More importantly, there is meaning in handwriting. We can learn things from how different people wrote the same thing. And people do try to convey subtleties of meaning through drawing the same letter in different ways, and of course, most importantly, you completely ignored the actual point I was trying to make, that even if we ignore that and assume every B is always the same we aren't talking about content. We are talking about storage media. Smearing ink on paper isn't a digital process even if you're literally just writing 1s and 0s. There have been digital ways of storing information for as long as there have been analog ones. Things like beads or knots in ropes. The reason you never hear about them isn't because they didn't exist. It's because all the information they contain has decayed to nonsense. Digital is very binary that way. It's perfectly retrievable until it's perfectly gone. We have a lot of techniques now to help extend that useful life, but they still all require active maintenance, and most digital storage media has an average lifespan in single digit years. Even for digital information, the oldest stuff we still have around was stored in analog ways.
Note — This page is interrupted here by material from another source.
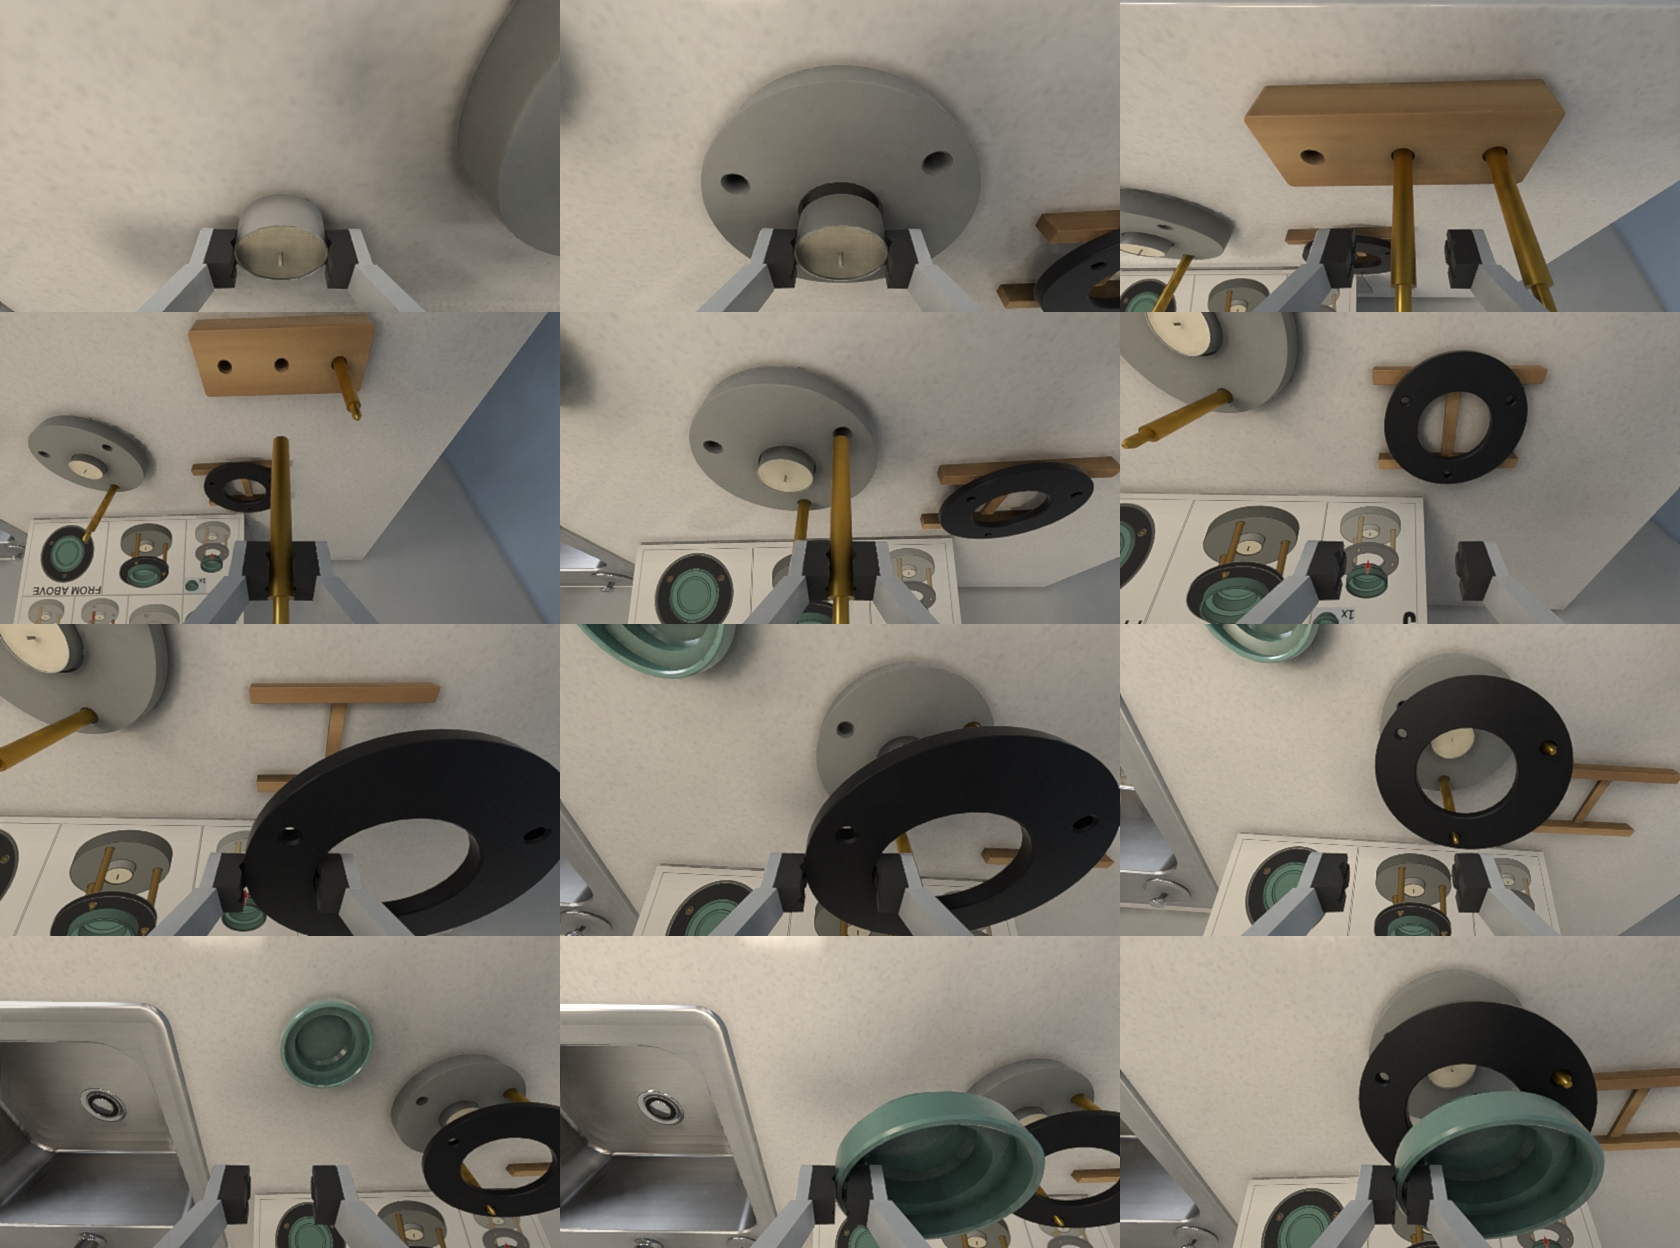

True, but analog cylinders are going to be the ones people after the world burns can find and still listen. I wouldn't count any old CDs play at that point anymore.
Not just any time it's copied or generally over time, but each playback can degrade the quality. Record pins erode the channels, magnetic heads affect the strength of the magnetic field they read.
Reads, copies, and time don't (necessarily) degrade digital media, even with lossy compression (time can, but any time it's copied, it resets the clock to as good as the media can give; analog doesn't get that reset). Lossy compression only degrades it on conversion and there's a bunch of control over the shape of that degradation (with the intent of it not being detectable to our ears, though it obviously also depends on the bandwidth available).
That is an actual fair criticism. Well, part of it. All of our current digital media technology actually degrades over time faster than analog ones, but they're so easy to copy that it's not really a problem for things that people like to make copies of. It is a problem for archiving though. I wasn't trying to argue that digital has no advantages. Just that it's not magically better in every way.
But if you lose the information how to turn those bits into music, it is gone forever. That Edison cylinder is pretty easy to play compared to that opus or mp3 file you found from the grave 40000 years from now.
You can sit here and have an argument about Nyquist-Shannon, but it isn't relevant for lots of music made in the past 40 years since it was made or recorded digitally.
If your work was made with a DAW there's no point to analog.
I've got a record from a smaller artist somewhere that I swear has fucking mp3 compression in it, because they don't know how to export their shit like an adult.
The only meaningful difference between them is that digital is cheaper to copy. Your ears are analog though, so everything you've ever heard in your entire life is 100% pure analog, and I explicitly said in the post you seem to think that you're disagreeing with that they're both orders of magnitude better than they need to be.
@zephr_c@nifty The character in the drawing is Hatsune Miku, so this is alluding to vocaloid music which could be produced purely digitally as you say.
Sure, and there's nothing wrong with that. They're both plenty good enough, and digital is cheaper to copy accurately. It's also actually possible to make a copy of a copy of a copy digitally and have it still be accurate. I wasn't attempting to say we shouldn't use digital, or that it has no advantages, just that the argument in the original post makes no sense.
True. I wasn't trying to argue that there are no advantages to digital, or even that we should go back to analog. Just that the argument in the post doesn't make sense.